Got a good poker face, hasn't she? Almost sounds like she meant the 'sorry' bit.
Meanwhile, Kurt is more vocal than ever. Shame for him that most of the time we hear him make any sound, he's owning up to being "an idiot".
Also, Alex wearing a gumshield. His face never takes time off.
Leah and Natalie are being pulled back into the boardroom with Zee. NOT Z-MAN, PLEASE NO!
Those Dubai task numbers in full...
Evolve sourced six items that cost £311.54. The team failed to get two items and incurred fines at the value of the items. In total their cost was £695.16.
Endeavour sourced four items and while they negotiated more successfully, the kandura was the wrong sort (modern rather than the traditional Emirati version) so the team incurred fines for five products at the value of the items. In total their cost was £783.36.

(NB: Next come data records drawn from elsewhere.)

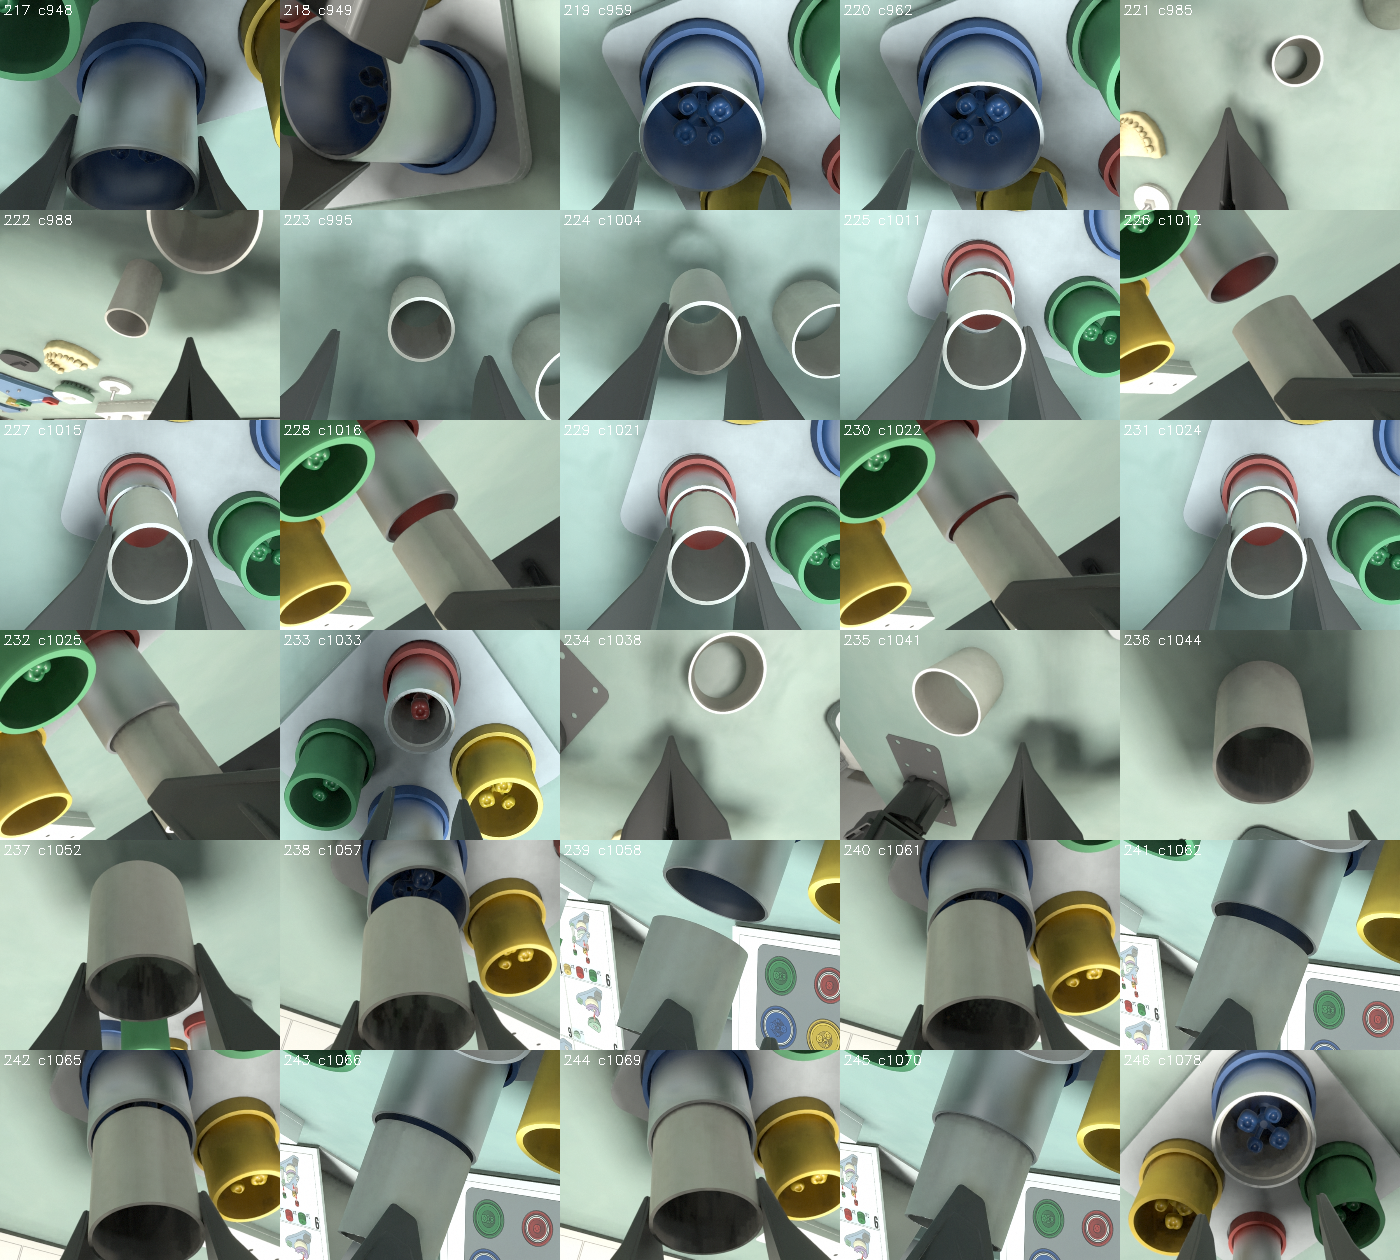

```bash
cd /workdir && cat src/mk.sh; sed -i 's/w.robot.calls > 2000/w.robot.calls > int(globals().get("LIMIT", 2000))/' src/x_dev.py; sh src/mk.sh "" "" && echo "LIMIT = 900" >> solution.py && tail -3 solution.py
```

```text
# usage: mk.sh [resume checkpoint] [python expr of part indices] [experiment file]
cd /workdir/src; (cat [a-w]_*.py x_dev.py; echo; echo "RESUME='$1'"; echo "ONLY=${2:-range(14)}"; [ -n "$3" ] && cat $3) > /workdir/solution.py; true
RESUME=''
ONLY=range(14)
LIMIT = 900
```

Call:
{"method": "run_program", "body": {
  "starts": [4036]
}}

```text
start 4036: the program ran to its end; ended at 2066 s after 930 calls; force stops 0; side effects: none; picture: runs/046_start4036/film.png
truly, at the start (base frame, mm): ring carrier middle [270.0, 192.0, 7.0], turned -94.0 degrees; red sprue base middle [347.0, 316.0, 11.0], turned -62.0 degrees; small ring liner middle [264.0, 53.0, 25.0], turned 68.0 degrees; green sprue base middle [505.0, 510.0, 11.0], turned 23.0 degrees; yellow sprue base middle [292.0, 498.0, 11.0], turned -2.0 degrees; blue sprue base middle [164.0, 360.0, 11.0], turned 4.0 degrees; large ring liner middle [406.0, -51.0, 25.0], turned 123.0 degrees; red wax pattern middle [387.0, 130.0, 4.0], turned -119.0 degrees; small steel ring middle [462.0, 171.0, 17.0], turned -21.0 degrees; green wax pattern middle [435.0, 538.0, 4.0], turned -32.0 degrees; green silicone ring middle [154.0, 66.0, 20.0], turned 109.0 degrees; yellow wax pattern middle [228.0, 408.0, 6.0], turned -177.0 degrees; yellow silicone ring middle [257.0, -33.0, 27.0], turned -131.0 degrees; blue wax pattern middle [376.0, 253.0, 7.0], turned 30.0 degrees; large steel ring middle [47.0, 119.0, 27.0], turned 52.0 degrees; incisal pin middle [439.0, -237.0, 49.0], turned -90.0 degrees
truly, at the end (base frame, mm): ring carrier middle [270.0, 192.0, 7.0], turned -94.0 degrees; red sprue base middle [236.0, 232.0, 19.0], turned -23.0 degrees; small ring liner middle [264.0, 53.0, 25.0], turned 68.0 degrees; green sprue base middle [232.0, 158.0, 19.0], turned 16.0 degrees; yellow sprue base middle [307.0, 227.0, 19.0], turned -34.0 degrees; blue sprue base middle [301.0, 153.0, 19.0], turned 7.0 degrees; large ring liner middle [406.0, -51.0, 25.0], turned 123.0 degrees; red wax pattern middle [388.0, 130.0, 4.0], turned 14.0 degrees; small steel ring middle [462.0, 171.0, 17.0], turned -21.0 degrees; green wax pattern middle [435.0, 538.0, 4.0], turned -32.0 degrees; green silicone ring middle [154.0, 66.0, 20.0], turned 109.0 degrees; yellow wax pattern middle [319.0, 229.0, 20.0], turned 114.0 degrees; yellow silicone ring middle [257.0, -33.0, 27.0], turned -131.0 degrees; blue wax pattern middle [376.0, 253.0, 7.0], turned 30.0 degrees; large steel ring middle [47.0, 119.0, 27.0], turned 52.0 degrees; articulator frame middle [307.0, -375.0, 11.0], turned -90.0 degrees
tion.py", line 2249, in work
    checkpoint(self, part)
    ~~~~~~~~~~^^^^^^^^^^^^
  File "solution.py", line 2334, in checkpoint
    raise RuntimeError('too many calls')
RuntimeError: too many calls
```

Evolve claim victory by a margin of £90 and are sent to sample drinks at a new cocktail bar as a reward, presumably because they're parched of booze after a few hours in the UAE.
But here comes LordSirAlan with a zinger that might even eclipse Alex...
His '20 Camels' gag was a bit of a stinker, but taking the mick out of Kurt's inability to understand figures and suggest he would probably call Myles 'Kilometres' was pretty good.
Took a moment for Kurt to work it out, though.
At least he got there.
"I feel rather misguided"," says Alex almost getting his words right as he slags down Zee.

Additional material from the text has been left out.